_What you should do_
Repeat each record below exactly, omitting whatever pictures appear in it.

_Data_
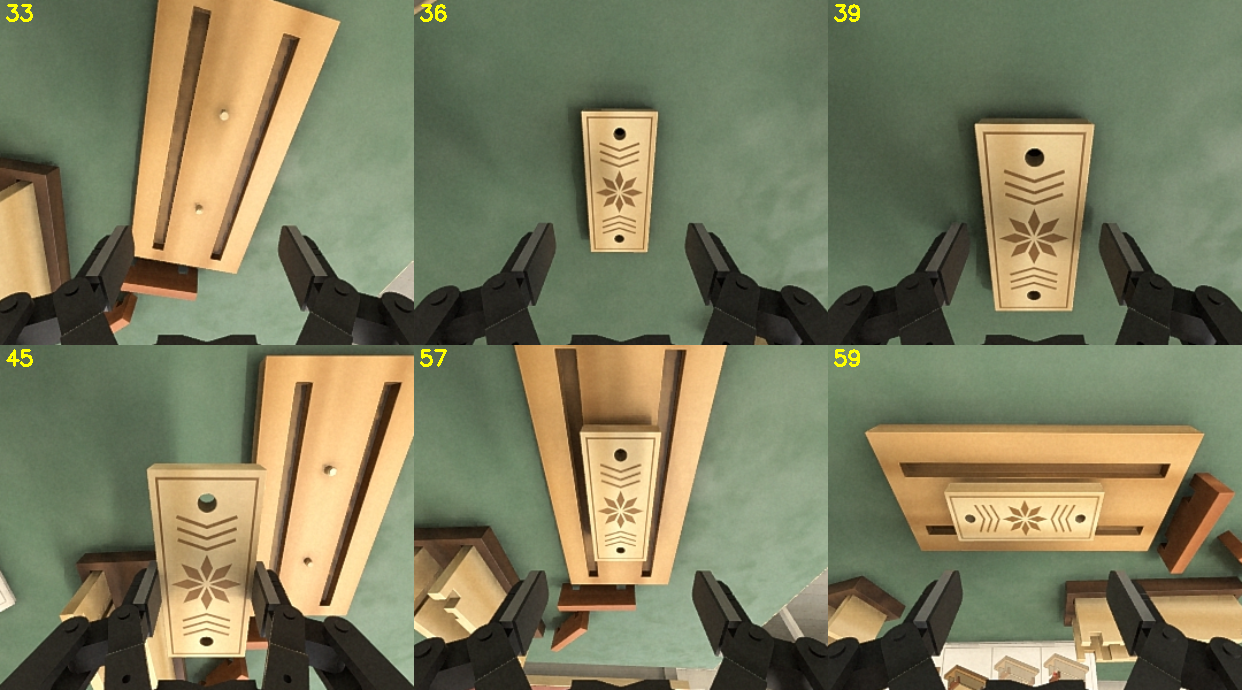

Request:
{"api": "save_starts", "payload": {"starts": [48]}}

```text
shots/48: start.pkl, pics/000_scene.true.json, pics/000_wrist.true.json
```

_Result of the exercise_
Request:
{"api": "save_starts", "payload": {"starts": [48]}}

```text
shots/48: start.pkl, pics/000_scene.true.json, pics/000_wrist.true.json
```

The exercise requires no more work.